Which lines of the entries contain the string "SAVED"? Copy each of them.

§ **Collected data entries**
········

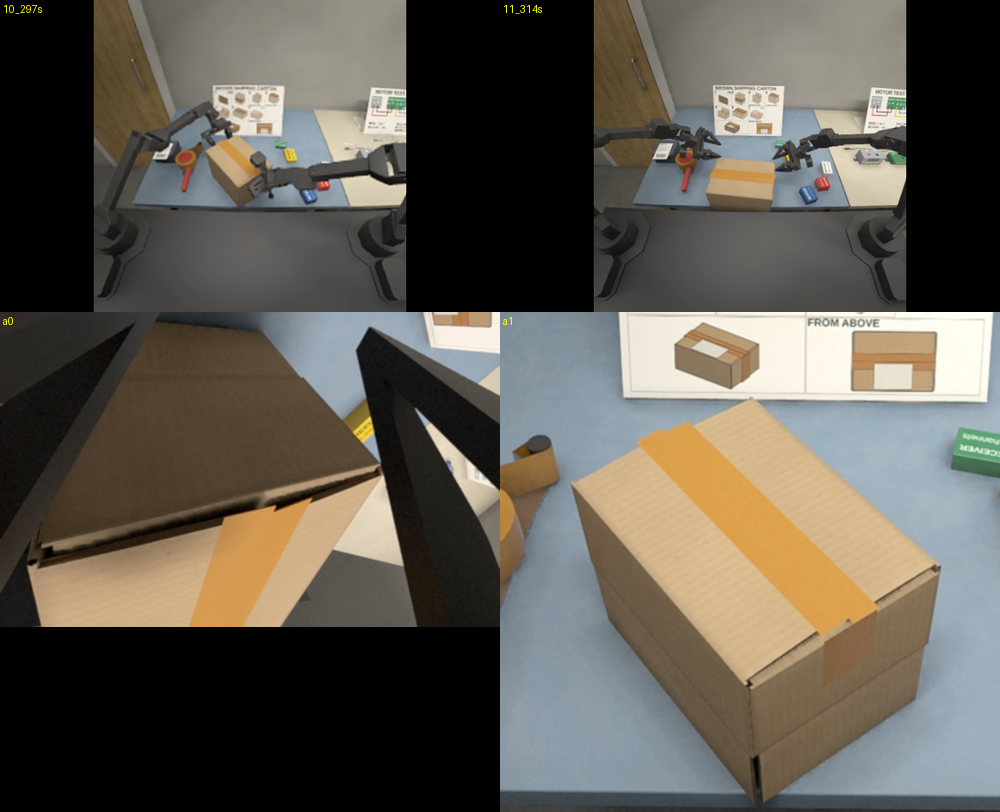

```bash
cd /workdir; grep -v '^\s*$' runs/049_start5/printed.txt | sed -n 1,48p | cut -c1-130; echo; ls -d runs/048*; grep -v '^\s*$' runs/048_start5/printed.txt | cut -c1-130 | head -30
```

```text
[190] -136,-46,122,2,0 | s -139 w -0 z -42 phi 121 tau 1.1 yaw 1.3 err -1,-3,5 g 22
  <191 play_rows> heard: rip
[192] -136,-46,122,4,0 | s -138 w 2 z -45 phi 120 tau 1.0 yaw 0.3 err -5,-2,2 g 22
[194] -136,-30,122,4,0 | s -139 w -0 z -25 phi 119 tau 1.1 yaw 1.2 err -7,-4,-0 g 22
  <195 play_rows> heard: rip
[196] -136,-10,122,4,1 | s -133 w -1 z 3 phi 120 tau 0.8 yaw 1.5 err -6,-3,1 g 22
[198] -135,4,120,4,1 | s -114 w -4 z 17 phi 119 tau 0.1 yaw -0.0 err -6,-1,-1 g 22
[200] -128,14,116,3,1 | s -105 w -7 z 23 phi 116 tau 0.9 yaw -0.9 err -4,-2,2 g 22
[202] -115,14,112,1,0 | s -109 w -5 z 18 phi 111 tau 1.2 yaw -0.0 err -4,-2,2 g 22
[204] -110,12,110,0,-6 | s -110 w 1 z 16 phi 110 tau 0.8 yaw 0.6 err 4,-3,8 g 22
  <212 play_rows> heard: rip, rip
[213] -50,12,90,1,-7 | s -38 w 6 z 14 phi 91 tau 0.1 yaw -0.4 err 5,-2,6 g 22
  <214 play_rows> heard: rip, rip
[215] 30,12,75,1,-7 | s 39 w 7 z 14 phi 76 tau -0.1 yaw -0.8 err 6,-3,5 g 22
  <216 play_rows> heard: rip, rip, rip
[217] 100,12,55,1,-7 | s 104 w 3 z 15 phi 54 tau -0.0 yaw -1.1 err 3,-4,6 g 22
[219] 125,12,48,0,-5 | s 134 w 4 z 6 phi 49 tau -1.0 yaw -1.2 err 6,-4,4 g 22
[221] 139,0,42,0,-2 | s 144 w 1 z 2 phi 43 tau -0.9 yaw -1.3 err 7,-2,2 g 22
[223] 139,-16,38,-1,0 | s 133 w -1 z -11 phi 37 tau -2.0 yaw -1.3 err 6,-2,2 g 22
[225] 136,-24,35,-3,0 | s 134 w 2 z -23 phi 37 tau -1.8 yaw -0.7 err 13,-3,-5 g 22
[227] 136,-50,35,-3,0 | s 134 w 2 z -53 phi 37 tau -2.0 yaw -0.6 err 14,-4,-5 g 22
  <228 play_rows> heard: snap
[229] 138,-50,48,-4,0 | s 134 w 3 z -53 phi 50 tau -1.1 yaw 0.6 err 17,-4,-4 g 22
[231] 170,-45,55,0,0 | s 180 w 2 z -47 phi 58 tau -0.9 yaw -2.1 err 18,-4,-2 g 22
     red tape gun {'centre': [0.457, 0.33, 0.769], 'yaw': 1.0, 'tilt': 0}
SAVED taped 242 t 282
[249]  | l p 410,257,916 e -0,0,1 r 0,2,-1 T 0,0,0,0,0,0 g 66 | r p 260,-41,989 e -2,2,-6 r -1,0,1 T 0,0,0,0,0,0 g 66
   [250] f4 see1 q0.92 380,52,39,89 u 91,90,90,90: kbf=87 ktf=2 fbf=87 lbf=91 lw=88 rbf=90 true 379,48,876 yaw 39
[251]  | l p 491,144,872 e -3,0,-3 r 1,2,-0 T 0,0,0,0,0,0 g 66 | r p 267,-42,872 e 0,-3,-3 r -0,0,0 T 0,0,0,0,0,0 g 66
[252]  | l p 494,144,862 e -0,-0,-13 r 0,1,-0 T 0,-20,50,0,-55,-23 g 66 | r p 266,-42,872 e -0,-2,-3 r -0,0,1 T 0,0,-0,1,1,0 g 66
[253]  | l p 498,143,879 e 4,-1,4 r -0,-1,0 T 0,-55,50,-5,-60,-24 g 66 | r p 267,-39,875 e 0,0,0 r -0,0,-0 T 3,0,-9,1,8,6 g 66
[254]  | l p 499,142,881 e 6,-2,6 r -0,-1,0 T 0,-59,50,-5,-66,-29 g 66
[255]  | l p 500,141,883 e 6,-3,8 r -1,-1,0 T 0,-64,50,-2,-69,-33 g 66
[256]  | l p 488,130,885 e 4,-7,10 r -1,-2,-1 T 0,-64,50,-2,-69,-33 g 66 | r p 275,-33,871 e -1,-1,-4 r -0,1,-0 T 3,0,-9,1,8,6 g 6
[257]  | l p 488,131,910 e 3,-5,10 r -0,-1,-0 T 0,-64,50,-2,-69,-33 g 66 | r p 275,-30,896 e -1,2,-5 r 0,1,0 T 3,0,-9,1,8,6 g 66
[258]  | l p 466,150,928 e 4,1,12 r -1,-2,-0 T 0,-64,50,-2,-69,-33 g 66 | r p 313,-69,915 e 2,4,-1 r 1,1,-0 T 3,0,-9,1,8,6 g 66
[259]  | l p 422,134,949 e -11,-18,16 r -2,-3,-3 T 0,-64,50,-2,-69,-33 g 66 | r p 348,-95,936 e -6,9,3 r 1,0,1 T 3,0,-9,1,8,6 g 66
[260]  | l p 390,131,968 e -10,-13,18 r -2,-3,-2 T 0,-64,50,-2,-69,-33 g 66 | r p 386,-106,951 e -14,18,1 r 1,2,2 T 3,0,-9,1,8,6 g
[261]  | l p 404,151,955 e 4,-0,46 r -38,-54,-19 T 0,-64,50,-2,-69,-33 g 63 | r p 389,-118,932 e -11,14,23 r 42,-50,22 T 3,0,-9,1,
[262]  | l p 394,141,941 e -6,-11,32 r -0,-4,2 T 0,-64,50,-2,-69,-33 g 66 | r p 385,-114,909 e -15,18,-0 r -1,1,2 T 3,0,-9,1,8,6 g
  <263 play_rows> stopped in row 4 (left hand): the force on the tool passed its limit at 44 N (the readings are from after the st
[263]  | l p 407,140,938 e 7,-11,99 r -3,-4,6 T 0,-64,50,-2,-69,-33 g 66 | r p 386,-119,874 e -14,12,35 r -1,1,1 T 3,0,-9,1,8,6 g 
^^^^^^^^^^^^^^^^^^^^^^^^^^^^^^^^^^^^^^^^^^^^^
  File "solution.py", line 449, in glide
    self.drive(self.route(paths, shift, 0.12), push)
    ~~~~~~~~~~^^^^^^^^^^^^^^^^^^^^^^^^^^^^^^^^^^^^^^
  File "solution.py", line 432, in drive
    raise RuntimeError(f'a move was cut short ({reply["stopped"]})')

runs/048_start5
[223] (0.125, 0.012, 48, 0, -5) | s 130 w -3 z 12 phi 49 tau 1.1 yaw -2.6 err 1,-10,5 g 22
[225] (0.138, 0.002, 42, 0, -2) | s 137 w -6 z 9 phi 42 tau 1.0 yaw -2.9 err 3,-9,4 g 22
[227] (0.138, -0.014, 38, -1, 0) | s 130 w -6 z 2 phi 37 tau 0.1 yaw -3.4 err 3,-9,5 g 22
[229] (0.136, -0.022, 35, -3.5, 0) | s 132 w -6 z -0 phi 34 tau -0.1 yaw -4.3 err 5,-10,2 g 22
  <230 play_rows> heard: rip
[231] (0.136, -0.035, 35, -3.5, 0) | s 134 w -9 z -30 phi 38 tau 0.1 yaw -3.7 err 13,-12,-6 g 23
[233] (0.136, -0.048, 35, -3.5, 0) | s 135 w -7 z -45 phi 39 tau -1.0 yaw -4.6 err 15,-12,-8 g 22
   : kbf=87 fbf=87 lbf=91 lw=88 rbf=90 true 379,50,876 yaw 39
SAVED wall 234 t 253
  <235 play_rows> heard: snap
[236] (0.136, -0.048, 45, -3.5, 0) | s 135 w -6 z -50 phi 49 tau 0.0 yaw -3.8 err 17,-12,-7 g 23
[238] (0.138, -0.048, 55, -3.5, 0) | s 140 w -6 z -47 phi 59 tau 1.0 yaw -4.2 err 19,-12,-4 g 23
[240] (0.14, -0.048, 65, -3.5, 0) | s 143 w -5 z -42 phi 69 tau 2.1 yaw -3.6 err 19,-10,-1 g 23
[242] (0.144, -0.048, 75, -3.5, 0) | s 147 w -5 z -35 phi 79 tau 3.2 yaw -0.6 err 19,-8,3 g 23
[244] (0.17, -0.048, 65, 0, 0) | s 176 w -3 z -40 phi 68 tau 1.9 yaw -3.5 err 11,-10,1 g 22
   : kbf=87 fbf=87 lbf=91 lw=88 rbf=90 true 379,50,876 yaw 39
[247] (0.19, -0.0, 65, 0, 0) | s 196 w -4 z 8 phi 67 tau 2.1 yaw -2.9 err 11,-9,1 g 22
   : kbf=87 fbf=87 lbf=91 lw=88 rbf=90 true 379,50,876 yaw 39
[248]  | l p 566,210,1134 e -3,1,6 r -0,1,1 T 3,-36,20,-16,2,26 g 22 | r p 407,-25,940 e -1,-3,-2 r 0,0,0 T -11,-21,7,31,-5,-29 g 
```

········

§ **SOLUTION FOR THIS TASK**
SAVED taped 242 t 282
SAVED wall 234 t 253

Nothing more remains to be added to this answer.